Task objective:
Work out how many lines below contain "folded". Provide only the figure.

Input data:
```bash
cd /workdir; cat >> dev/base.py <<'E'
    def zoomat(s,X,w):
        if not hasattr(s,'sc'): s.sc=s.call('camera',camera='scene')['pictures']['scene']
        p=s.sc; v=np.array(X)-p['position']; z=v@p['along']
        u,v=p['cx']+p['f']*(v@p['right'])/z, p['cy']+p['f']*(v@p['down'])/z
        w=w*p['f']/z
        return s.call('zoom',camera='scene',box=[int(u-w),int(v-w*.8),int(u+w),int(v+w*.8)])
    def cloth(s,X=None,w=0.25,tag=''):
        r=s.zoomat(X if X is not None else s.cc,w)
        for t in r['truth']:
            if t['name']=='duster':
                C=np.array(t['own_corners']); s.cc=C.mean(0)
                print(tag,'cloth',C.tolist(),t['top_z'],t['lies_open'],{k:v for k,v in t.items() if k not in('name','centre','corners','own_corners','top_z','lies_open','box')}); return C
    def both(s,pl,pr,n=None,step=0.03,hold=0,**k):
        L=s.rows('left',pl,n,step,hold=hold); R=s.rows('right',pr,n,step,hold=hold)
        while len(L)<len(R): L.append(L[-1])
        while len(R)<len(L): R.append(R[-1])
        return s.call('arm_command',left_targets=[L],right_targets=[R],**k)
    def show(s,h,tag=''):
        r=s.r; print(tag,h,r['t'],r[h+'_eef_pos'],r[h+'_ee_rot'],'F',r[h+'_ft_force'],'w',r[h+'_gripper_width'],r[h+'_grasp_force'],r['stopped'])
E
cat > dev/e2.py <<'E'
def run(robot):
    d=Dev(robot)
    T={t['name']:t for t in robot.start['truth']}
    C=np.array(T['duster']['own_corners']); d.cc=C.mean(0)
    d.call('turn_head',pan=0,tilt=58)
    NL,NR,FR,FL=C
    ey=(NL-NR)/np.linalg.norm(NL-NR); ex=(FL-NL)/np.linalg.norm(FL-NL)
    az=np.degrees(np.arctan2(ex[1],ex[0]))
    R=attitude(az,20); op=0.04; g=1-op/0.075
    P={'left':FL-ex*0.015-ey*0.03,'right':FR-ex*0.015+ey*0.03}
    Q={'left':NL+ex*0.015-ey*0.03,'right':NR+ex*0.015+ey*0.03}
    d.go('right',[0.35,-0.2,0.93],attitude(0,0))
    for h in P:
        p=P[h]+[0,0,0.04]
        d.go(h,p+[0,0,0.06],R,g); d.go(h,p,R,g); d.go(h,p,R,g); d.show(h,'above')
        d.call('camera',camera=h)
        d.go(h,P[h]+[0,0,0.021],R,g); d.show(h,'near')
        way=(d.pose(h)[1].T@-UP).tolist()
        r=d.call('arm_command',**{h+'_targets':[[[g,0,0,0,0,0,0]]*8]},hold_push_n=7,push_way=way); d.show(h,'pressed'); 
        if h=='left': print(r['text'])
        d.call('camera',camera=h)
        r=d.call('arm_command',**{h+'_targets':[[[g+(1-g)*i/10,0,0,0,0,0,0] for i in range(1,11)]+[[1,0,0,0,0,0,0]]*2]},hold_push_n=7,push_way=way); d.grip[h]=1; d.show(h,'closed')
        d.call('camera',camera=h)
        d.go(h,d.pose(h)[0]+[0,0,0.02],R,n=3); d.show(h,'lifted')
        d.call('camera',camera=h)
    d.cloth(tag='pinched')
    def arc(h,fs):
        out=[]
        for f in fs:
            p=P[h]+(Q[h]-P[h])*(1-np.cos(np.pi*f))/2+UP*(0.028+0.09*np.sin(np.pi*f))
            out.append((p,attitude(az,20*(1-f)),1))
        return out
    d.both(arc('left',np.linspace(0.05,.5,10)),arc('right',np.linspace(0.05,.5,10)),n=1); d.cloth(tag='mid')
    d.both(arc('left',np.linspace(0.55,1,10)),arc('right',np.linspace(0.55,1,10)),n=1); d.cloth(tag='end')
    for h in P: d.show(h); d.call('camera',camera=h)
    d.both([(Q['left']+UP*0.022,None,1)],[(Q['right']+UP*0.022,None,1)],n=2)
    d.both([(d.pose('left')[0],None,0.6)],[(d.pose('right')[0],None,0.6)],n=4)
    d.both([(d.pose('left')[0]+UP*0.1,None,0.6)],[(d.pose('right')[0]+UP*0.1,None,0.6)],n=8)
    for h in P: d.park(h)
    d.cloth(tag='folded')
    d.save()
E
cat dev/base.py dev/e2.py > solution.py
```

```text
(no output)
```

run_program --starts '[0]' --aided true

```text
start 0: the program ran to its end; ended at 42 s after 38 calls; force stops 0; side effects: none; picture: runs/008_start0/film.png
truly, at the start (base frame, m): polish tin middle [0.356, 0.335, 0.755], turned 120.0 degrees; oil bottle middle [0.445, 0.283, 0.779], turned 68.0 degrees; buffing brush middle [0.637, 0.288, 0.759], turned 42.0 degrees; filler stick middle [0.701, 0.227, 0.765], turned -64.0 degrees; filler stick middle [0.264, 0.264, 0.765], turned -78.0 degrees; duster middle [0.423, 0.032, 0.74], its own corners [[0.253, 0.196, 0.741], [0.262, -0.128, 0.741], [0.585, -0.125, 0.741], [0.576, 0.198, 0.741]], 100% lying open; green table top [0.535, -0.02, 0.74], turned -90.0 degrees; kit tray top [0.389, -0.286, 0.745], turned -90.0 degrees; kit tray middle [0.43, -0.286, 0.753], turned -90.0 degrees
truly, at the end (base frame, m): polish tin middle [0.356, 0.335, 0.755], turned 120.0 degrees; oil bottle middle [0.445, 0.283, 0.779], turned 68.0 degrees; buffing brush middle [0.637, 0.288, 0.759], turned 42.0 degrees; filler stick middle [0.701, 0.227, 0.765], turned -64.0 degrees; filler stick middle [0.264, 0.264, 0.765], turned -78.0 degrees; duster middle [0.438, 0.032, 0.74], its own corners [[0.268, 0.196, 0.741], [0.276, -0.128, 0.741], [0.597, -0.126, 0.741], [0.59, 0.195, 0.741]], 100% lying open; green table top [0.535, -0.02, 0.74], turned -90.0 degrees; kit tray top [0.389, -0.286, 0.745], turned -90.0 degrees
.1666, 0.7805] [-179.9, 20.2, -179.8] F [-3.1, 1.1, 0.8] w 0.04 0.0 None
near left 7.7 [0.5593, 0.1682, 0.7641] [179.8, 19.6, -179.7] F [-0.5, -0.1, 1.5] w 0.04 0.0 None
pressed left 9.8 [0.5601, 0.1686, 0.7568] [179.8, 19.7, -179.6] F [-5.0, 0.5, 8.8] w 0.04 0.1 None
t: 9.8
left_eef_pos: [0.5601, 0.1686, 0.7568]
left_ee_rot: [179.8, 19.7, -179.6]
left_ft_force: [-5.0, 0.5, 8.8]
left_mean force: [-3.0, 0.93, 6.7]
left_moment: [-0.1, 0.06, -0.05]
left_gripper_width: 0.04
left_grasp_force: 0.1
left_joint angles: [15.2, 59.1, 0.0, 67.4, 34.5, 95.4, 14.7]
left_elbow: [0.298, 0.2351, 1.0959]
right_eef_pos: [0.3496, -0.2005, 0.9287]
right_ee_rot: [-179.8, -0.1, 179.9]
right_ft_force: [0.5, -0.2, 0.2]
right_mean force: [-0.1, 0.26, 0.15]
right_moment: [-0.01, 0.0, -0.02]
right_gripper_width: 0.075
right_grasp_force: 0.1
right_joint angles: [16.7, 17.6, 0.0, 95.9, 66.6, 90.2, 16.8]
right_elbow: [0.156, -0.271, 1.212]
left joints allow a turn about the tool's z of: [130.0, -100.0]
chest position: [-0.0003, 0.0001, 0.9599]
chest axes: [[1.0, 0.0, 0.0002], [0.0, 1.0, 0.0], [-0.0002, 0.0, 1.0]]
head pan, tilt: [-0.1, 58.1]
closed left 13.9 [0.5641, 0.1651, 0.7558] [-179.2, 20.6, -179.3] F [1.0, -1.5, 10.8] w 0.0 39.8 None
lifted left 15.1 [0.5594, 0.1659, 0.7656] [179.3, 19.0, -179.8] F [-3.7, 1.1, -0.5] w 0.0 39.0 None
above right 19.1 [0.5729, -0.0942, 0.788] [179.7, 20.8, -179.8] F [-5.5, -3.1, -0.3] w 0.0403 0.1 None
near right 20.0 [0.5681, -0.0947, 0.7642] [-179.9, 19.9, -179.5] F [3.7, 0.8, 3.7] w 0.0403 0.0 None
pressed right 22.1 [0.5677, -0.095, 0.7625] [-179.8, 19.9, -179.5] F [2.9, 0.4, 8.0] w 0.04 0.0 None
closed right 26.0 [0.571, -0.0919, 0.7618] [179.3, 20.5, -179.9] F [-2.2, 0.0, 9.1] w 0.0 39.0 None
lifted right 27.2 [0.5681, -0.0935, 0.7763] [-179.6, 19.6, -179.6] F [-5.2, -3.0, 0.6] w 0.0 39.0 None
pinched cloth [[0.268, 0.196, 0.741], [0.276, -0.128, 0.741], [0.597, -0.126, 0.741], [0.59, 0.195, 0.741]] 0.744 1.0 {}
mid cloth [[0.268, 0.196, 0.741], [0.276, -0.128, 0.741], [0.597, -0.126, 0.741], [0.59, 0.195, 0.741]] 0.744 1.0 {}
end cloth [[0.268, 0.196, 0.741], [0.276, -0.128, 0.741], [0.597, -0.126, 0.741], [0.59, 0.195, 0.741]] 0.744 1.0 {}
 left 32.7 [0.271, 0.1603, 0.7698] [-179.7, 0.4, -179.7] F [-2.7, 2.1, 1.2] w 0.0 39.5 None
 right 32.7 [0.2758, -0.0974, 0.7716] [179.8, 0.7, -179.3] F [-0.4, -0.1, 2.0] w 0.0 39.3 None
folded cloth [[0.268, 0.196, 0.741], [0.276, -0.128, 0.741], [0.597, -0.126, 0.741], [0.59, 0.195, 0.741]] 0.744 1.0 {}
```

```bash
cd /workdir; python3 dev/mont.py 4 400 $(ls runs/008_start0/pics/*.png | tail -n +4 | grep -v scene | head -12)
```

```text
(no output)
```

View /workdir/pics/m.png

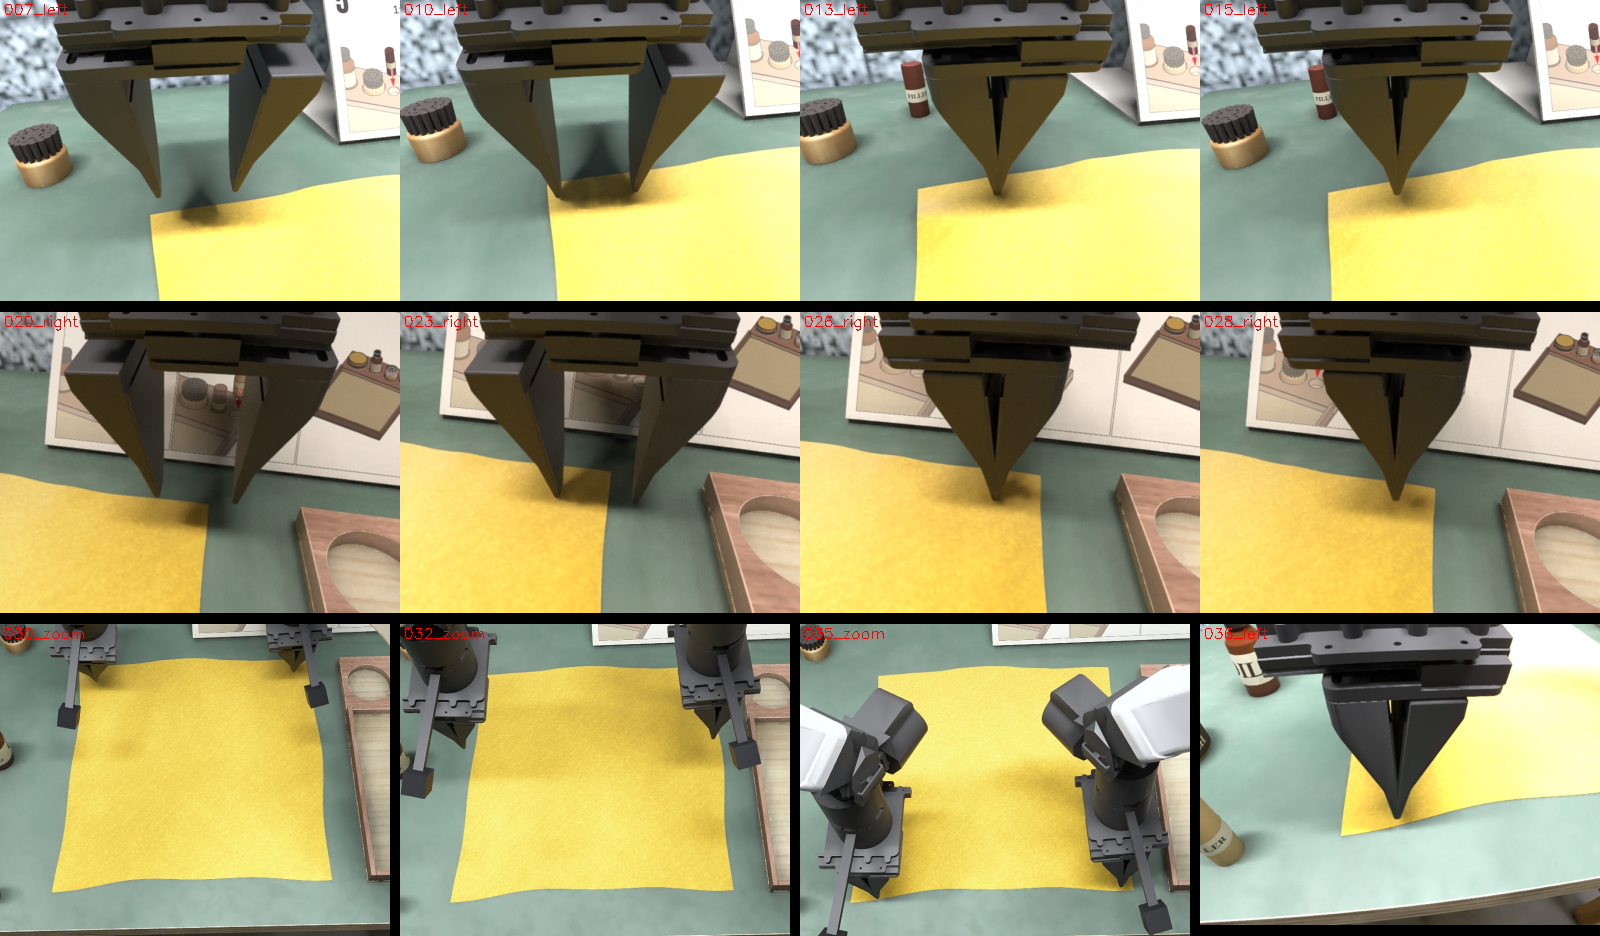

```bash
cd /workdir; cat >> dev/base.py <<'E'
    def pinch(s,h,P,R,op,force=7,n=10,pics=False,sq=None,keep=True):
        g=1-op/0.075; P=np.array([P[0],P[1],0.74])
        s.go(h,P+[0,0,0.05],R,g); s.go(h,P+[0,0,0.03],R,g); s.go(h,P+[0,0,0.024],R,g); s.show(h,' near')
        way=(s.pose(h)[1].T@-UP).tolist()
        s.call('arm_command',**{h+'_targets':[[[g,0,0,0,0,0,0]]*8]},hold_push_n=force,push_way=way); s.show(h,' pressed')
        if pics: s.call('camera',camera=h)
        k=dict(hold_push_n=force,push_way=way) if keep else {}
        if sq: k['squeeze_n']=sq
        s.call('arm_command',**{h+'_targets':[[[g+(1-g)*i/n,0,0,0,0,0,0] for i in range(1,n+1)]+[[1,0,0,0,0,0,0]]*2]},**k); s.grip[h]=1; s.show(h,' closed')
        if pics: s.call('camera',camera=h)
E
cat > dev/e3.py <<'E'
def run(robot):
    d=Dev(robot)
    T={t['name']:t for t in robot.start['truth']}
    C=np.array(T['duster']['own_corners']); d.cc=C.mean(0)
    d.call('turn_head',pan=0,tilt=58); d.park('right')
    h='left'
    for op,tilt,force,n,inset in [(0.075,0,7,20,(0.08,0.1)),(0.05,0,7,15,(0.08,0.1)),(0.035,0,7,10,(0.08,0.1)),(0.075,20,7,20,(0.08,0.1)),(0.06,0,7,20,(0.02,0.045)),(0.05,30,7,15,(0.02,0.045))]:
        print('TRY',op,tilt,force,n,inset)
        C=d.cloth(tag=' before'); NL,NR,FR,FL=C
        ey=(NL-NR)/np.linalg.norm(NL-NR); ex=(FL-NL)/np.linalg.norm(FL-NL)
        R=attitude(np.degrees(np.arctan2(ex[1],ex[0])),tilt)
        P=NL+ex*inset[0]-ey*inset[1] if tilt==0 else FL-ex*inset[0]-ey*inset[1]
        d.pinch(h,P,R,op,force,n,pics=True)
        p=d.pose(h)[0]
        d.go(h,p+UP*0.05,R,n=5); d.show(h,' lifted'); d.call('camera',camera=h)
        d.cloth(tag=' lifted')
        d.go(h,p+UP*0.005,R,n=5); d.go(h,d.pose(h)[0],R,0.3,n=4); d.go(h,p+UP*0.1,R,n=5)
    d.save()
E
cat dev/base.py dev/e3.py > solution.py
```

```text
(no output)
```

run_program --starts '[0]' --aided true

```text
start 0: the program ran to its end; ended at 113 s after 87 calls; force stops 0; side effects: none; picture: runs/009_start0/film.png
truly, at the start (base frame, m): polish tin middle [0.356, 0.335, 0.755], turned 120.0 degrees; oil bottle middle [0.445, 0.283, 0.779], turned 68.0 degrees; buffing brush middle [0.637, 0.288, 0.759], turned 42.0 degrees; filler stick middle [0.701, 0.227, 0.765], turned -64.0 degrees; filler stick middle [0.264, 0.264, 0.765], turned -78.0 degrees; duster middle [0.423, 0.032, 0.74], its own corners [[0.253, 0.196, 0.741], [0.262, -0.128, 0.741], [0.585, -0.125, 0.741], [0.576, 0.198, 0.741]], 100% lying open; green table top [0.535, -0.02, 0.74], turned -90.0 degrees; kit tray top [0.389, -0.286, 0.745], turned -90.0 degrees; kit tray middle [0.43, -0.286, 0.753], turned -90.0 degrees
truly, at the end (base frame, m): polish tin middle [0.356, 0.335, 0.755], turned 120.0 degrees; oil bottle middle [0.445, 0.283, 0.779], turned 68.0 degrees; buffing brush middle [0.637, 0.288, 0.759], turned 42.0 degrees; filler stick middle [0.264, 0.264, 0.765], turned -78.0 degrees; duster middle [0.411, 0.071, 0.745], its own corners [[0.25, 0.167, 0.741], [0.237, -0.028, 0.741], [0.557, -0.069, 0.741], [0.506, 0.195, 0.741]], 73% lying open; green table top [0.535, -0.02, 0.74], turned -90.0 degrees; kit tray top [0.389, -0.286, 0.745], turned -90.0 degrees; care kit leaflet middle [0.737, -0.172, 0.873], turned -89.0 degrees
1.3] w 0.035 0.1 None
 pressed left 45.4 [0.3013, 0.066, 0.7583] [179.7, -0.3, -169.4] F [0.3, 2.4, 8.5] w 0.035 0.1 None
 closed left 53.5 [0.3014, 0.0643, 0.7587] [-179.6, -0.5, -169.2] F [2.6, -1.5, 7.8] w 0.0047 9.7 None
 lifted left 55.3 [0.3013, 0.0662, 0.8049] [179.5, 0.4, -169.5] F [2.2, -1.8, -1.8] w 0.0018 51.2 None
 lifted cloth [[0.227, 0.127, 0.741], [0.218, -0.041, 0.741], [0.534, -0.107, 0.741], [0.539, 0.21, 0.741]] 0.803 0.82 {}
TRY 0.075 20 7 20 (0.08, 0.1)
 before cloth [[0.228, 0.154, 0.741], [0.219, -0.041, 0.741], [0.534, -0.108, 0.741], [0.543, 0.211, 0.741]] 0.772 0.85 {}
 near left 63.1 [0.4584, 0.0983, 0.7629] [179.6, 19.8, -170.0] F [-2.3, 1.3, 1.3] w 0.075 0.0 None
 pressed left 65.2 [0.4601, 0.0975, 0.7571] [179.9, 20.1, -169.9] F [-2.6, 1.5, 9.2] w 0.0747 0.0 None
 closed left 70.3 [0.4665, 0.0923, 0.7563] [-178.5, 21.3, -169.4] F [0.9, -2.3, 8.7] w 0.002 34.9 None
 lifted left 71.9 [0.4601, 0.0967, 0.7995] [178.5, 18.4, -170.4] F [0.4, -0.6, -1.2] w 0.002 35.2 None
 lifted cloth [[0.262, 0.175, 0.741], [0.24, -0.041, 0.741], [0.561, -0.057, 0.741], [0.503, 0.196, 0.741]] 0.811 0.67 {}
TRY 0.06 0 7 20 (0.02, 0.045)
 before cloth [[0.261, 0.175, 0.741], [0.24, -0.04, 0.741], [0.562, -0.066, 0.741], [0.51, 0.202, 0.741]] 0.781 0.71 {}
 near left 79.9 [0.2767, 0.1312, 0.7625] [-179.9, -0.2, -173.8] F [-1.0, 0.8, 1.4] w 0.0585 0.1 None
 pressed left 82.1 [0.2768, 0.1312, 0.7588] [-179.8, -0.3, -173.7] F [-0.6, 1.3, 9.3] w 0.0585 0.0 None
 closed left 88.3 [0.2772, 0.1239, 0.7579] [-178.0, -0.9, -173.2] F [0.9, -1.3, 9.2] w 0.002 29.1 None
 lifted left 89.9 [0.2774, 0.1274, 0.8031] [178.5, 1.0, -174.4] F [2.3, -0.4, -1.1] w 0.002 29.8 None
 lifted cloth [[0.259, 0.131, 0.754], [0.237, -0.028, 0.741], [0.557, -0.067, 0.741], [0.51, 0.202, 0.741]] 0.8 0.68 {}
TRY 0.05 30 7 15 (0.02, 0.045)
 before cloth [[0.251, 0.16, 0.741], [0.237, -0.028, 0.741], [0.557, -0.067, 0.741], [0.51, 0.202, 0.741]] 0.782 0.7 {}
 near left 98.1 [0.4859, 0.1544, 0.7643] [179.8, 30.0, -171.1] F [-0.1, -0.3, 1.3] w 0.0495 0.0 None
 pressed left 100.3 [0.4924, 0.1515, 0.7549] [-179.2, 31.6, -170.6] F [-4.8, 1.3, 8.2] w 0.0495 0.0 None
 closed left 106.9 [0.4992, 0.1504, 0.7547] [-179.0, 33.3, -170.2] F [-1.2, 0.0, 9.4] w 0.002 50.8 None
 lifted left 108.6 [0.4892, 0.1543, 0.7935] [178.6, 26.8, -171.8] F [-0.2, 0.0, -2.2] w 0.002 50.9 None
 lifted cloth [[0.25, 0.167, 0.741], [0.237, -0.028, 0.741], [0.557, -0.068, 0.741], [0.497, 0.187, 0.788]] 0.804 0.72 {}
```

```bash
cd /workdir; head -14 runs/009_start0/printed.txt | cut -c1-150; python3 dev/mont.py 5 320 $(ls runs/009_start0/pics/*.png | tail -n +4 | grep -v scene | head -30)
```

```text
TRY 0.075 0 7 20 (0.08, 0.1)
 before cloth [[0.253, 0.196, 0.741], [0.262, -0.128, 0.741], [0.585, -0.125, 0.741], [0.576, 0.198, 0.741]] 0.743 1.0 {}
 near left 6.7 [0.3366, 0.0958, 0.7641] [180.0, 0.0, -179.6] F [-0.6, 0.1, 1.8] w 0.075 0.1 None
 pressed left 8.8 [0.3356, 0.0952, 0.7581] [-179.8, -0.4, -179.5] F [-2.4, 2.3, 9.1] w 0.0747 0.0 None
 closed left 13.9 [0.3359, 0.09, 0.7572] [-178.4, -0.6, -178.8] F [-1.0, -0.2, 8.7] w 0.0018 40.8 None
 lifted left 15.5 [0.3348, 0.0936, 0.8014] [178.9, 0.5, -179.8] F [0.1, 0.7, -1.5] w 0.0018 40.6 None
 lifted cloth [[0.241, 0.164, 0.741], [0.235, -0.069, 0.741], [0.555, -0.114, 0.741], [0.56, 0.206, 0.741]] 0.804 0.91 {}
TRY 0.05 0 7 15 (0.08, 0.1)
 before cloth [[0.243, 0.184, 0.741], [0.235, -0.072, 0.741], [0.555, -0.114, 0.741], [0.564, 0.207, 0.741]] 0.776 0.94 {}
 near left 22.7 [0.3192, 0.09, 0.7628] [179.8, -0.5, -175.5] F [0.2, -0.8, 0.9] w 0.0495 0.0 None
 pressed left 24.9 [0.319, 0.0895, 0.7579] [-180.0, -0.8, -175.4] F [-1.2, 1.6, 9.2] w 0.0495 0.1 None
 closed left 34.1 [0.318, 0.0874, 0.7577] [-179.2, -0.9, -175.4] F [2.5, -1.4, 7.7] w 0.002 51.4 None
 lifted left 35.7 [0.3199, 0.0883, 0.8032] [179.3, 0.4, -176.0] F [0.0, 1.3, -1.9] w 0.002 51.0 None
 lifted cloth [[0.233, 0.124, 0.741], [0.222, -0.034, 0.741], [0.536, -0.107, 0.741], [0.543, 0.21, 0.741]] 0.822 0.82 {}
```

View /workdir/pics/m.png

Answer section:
2